El triunfo de las mayorías
Vicente Ugarte me hizo reflexionar sobre las diferencias entre el politólogo y el constitucionalista: el primero, describe el fenómeno político tratando de ser imparcial para descifrar sus raíces y proyectar sus consecuencias sin sujetarse a prejuicios ideológicos, mientras que el segundo analiza los hechos y trata de interpretarlos desde una perspectiva interesada y absolutamente prejuiciosa: los valores constitucionales son tributarios del liberalismo decimonónico, desconfiamos del poder y buscamos su contrapeso. Normalmente no seguimos la ruta de Carl Schmitt tratando de justificar al poderoso, nos inclinamos naturalmente por limitar al gobernante siguiendo a John Locke, pues sabemos que mientras más capacidad tenga de imponer su voluntad, más tentado estará de convertirse en tirano. Por ello, apostamos a la supremacía del Derecho y al fortalecimiento de las instituciones, y desconfiamos del carisma de los líderes y de su voluntad política.

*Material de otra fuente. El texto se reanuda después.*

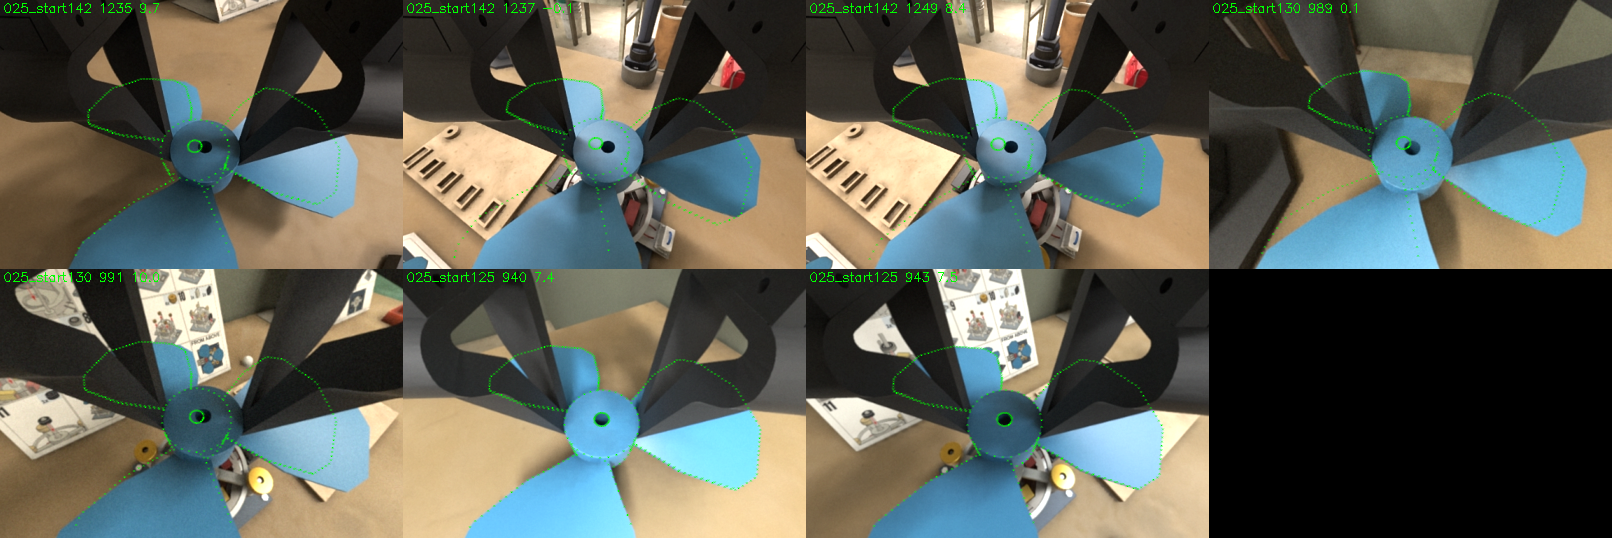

Es lógico entonces que nos sorprenda el apoyo que Donald Trump y Boris Johnson vienen logrando. Ambos son temperamentales y actúan guiados por las necesidades emocionales de la mayoría de los electores, conectan con el ciudadano mejor que todos los soberbios políticos e intelectuales financiados por el establishment cultural que, confundido por la exitosa economía del republicano y la nueva mayoría absoluta del tory, opta por generar argumentos que no logran disimular su desprecio por las decisiones de las personas comunes, renunciando a explicar los sucesos a la luz de la racionalidad y objetividad.
Mientras los líderes izquierdistas radicalizan sus discursos alejándose de las clases medias y convierten sus programas electorales en catecismos a gusto de determinadas minorías sociales, Trump y Johnson se niegan a las modas y anuncian a sus ciudadanos que defenderán el empleo de los trabajadores, su tradicional forma de entender la vida y la economía de sus hogares disminuyendo sus impuestos, para que no sigan pagando las tarjetas de crédito de la burocracia dorada de Washington o Estrasburgo. Y claro, Bernie Sanders y Jeremy Corbyn aún no entienden por qué los obreros sindicalizados no están dispuestos a seguir pagando las hormonas al transexual ni el aborto libre a la universitaria; por qué el obrero de la Ford exige que regresen las fábricas a Detroit o el criador de ovejas de Lancashire detesta al Consejo de Europa que le ordena limitar su producción de lana. La democracia siempre terminará premiando a quien conecte con las necesidades de las mayorías. En todo caso, el mayor peligro es el poder que no proviene de las urnas y que no asume responsabilidad ante el ciudadano.